The two examples I have pics of are detector finds; a cut fraction from Russia (ex Steven Album), and another from Gloucester, in western England, by way of a detectorist, listing on ebay.uk.  Confirming the range that the article gives for Viking Age hoards (and single finds) across Europe.  They're both Samanid, c. earlier 10th c.
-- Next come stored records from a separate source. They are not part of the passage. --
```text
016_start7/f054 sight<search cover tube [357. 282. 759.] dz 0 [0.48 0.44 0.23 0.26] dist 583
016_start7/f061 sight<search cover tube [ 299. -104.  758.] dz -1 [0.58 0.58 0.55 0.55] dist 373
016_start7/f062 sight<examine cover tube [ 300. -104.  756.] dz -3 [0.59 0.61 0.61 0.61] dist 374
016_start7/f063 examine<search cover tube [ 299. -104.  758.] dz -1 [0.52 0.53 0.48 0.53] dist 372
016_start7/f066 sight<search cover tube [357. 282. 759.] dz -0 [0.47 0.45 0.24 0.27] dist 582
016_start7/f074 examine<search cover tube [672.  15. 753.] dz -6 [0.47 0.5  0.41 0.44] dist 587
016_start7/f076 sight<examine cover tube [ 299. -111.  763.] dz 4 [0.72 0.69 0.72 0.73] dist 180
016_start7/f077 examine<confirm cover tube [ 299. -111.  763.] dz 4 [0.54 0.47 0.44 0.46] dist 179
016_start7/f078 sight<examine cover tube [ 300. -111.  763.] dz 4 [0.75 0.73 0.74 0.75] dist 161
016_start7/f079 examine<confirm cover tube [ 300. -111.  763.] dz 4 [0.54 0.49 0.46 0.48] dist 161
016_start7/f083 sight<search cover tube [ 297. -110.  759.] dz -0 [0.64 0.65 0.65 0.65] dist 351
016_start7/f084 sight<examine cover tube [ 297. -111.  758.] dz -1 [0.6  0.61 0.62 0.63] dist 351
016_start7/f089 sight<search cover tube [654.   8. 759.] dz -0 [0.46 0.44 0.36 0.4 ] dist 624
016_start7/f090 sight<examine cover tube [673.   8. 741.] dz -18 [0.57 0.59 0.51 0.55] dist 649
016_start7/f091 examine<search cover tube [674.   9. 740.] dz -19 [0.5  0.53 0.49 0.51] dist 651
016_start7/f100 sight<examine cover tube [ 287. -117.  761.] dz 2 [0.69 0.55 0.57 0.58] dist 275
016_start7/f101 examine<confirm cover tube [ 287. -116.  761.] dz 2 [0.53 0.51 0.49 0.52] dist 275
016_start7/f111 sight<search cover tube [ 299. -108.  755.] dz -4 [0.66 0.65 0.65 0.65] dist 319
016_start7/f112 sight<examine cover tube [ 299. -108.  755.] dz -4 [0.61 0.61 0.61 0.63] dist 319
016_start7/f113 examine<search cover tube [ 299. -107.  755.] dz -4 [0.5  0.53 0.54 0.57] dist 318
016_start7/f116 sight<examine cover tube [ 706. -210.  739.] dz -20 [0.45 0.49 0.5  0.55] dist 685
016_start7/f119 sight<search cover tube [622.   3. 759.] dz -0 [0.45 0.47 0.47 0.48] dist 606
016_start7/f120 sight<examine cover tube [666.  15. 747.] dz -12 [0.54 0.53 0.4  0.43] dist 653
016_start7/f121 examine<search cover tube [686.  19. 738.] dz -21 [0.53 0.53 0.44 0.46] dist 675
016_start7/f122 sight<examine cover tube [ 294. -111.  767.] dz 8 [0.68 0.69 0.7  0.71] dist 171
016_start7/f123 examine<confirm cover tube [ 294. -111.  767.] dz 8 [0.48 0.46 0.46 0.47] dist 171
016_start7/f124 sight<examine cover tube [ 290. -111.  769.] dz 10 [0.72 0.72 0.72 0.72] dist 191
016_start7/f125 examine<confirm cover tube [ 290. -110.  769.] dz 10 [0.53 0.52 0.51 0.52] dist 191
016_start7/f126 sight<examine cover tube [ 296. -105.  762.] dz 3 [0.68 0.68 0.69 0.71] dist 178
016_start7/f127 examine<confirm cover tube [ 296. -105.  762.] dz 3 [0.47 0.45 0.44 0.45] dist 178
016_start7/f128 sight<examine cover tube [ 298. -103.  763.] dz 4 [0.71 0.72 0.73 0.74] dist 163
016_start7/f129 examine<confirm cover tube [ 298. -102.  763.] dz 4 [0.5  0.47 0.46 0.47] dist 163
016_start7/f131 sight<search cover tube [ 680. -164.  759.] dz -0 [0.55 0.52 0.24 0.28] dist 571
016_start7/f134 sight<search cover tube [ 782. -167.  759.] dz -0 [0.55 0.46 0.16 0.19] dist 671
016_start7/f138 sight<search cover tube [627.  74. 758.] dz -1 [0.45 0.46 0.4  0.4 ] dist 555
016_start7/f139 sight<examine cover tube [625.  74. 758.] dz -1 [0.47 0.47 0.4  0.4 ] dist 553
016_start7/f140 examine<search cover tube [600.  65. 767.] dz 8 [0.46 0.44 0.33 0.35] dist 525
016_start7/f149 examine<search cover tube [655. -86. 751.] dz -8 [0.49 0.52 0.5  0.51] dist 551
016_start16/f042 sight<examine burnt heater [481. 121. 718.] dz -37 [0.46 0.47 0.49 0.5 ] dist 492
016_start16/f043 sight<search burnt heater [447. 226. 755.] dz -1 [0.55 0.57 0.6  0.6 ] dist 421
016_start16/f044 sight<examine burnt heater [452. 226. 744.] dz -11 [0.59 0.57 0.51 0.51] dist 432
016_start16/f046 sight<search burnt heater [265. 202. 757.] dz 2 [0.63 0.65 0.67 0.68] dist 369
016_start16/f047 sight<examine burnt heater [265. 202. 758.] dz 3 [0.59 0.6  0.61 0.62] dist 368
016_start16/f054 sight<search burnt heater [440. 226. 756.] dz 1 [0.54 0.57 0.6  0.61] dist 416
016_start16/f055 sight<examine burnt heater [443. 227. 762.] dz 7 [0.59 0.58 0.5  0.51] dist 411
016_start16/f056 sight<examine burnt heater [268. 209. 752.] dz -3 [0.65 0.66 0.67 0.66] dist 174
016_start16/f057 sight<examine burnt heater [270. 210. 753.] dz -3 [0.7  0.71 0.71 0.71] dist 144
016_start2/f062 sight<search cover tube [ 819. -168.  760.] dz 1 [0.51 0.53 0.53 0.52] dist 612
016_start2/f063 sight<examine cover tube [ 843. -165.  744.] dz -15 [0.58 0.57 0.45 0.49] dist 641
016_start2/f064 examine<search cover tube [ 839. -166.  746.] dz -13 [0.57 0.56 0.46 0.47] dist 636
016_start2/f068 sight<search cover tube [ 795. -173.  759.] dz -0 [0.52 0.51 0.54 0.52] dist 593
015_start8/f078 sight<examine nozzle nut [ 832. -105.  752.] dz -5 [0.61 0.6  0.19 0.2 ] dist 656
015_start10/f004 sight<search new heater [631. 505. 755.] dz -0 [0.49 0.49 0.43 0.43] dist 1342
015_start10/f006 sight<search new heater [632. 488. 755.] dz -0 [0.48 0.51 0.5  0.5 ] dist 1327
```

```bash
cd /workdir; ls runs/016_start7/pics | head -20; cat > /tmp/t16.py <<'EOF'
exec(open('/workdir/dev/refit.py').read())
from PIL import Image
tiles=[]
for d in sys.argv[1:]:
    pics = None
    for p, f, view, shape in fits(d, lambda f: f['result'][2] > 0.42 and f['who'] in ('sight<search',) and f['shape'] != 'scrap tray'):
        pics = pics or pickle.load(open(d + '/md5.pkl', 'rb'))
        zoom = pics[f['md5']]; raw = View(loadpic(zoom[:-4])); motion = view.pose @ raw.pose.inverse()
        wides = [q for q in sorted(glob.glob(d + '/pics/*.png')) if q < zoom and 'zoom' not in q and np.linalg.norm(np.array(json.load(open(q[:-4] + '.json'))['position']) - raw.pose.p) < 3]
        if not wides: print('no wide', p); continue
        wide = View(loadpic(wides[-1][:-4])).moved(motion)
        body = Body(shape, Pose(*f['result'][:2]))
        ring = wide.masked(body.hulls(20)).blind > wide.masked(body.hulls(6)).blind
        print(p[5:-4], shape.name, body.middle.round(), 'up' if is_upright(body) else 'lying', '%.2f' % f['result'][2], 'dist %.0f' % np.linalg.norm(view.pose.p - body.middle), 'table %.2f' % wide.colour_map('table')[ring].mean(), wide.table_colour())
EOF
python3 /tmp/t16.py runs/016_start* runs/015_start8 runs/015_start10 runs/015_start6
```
CE; easily the most common variety of Islamic issues that have been found anywhere in the Viking orbit.  ...Also as far afield as Dublin, York and elsewhere in parts of northern England that were under Norse rule (in the stricter sense, connoting Norwegians rather than Danes) during the period; both as single finds and as a large component of truly massive hoards, such as the famous one in Cuerdale, Lancashire, just across the Irish Sea from Dublin, and bordering Yorkshire.  

Here's a map I could find online, for the Norse and Danish settlement across whole region.  Emphasizing, for one thing, the absence of either a Norse or Danish presence in southwestern England prior to the reign of Cnut.  (Edit:) But also wrong, relative to the largely Norse /Hibeno-Norse hegemony over York through the mid-10th century.

CDN media

Meanwhile, though, here's @Parthicus' latest thread on the Samanid series, only the most recent of (I'll bet money I don't have) several on this forum.  (Shout-out to the 'Non-Western' category!)  This one is especially valuable for its emphasis on the question, well, who were the Samanids, anyway?  As such, very enlightening.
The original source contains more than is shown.